Qualche giorno fa, AdWords si è inventato un nuovo modo per dare più rilevanza alla comparsa delle estensioni; mentre prima il ranking degli annunci si basava sostanzialmente su offerta CPC e punteggio di qualità, con questo aggiornamento l’Ad Rank prenderà in considerazione anche l’impatto previsto delle estensioni annuncio e dei loro diversi formati.

Vediamo alcuni dettagli di questo aggiornamento:

  • Le estensioni annuncio e i relativi formati influenzeranno la posizione degli annunci a parità di asta con un competitor che non li possiede. A parità di presenza di estensioni, l’inserzionista con la qualità di estensione migliore (per la necessità manifesta dall’intento) vincerà l’asta.
  • Nel calcolo dell’impatto, resta un valore fortemente rilevante il CTR e l’importanza delle estensioni stesse all’interno della pagina dei risultati.
  • Poiché l’Ad Rank è ora più importante, potrebbe essere necessario aumentare il punteggio di qualità o l’offerta (o magari entrambi) per fare in modo che queste appaiano.
  • Il sistema provvederà a mostrare l’estensione che più offre qualità per l’intento dell’utente.
  • Variazioni sul CPC: potrebbero calare se le estensioni sono fortemente rilevanti, ma anche aumentare se rispetto ai competitor offrono un’esperienza peggiore!
  • Attualmente questo aggiornamento influenza solo i risultati sulla ricerca Google.

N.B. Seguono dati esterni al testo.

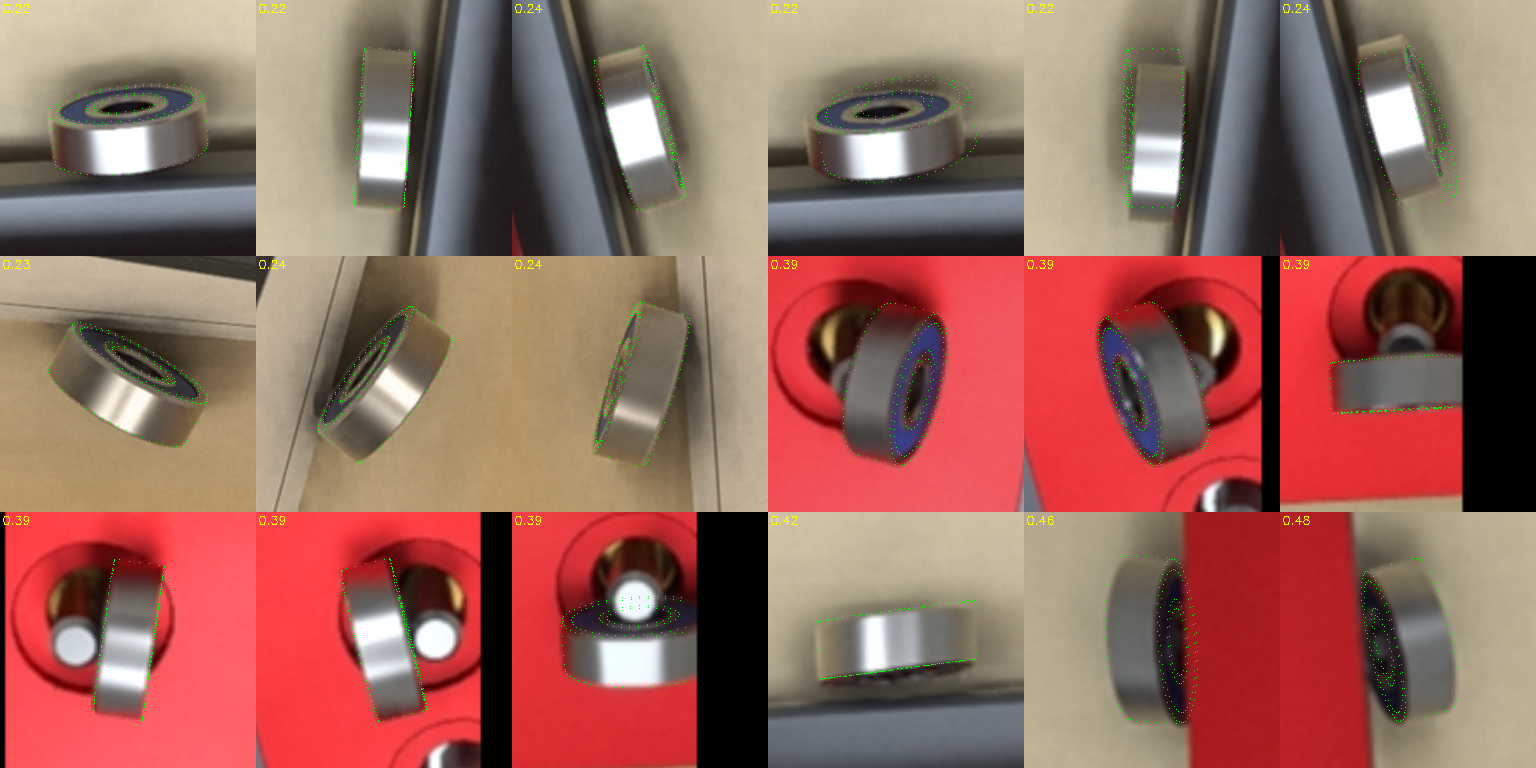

Lavorare sulla qualità delle estensioni diventa ancor più importante rispetto al passato. Si consuma una battaglia se vogliamo, estremamente tattica. In molti casi è infatti interessante giocare con i sitelink per dare dei risultati in contrasto con la ricerca, proprio per spezzare la curva di attenzione dell’utente su una ricerca metabolizzata. L’utente si abitua a cercare in un modo e noi offriamo creatività diverse per provare a catturarne l’attenzione. In sostanza, come altre volte detto, diventando competitor di noi stessi.
Come detto poco sopra, semplificando, se uno cerca una marca di scarpe, perché non suggerirne anche un’altra? Non è detto che questo porti risultati di miglioramento del ranking immediati, ma sono sicuro che impostare una strategia di diversificazione rispetto ai competitor, possa – sul medio periodo – essere comunque premiante.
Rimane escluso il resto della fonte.